Dow falls greater than 400 factors, Nasdaq loses greater than 2% as yield spike hits expertise shares
US stocks fell Tuesday, with technology stocks dragging broader markets down as government bond yields traded near three-month highs and Washington lawmakers continued their fiscal deadlock.
The Nasdaq Composite was down 2.4%, its worst day since May, and the S&P 500 was down 1.7%. The Dow Jones Industrial Average lost 467 points, or around 1.3%.
The US 10-year Treasury yield continued to surge on Tuesday, rising to 1.558% as investors bet the Fed would keep its promise to curb its emergency bond purchases as inflation rises. The 10-year yield has turned dramatically to its highest level since June since the Fed signaled last week that it would “soon” scale back its $ 120 billion monthly bond purchases.
The 10-year rate was 1.29% once last week and even 1.13% in August. The 30-year Treasury yield was also moving, topping the 2% mark.
“The market has become increasingly aware of the reality that returns have been terribly low compared to fundamentals. Now the Fed is moving, and everyone is moving their positions at once, like we normally do, ”said Kathy Jones, chief fixed income strategist at the Schwab Center for Financial Research.

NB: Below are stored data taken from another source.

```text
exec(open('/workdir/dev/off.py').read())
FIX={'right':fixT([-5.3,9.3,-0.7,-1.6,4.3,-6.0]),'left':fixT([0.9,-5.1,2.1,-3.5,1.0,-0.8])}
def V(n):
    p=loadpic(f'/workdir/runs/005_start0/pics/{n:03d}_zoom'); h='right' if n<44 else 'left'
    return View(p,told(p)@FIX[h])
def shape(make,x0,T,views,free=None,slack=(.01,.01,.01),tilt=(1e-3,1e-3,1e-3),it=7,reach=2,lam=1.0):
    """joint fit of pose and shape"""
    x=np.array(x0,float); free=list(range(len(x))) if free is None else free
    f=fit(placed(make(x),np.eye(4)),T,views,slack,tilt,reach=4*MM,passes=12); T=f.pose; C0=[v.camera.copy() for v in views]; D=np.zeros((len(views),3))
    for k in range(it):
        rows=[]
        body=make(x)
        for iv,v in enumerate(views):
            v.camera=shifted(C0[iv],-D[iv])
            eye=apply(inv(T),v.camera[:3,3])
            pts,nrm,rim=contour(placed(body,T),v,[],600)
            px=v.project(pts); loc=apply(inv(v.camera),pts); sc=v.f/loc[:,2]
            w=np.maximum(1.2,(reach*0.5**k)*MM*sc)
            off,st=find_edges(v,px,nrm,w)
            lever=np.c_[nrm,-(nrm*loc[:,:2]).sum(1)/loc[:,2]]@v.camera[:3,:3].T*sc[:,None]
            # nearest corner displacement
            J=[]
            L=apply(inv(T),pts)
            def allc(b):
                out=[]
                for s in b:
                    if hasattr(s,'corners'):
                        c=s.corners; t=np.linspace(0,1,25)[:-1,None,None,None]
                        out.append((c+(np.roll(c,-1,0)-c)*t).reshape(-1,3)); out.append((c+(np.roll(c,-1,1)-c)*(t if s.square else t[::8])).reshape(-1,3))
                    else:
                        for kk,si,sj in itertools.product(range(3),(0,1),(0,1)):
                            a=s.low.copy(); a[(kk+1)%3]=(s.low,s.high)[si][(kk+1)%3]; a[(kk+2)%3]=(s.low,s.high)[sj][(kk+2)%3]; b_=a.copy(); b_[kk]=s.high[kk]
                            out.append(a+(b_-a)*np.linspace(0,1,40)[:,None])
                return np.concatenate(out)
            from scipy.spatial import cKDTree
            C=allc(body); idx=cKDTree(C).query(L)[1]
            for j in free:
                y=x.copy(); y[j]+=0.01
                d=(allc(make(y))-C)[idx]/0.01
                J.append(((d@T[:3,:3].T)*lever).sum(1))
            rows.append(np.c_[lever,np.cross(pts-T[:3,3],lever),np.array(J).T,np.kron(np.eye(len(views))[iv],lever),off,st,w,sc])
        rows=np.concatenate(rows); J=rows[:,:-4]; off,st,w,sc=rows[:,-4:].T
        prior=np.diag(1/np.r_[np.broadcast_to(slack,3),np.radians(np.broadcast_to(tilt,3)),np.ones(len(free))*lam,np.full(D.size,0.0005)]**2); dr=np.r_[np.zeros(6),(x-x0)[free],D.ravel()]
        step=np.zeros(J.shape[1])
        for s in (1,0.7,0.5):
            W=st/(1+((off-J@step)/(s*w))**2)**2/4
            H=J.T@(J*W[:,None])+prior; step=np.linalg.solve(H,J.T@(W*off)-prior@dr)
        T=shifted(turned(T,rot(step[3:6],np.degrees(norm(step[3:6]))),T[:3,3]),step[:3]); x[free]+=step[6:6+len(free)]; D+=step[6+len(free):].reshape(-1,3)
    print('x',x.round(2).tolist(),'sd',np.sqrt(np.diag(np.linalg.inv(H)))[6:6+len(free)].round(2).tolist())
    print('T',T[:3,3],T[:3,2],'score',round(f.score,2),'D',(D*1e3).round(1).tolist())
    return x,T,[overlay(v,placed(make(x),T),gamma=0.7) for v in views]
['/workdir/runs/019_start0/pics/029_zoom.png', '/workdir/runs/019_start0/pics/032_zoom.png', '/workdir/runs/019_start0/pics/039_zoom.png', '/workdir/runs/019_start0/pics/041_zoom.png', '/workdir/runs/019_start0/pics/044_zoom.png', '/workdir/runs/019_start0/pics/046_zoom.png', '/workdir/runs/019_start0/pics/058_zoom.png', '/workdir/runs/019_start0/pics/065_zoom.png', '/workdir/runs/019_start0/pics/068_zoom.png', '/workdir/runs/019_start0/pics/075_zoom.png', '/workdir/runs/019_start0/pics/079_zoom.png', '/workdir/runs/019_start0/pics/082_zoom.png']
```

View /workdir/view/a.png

Tech stocks fell as a rapid rise in interest rates made their future cash flows less valuable and, in turn, made popular stocks appear overvalued. Higher interest rates also hamper tech companies’ ability to fund their growth and buy back stocks.
The shares of Facebook, Alphabet and Amazon lost more than 3%. Big chip stocks struggled with Nvidia losing more than 4%.
The mood also weighed on a household showdown in Washington. Senate Republicans on Monday blocked a House-passed bill that would have funded the government through December, and suspended the debt ceiling through December 2022.
Congress must approve state funding by Friday to avoid a shutdown, and Treasury Secretary Janet Yellen warned Congress in a letter Tuesday that lawmakers must raise the debt ceiling by October 18 to avoid a national bankruptcy. President Biden’s massive infrastructure plan also faces an uncertain future.
“What is happening in Washington is certainly not helping as we have a lot of uncertainty about tax policy and of course the debt ceiling,” said Jeff Buchbinder, equity strategist at LPL Financial.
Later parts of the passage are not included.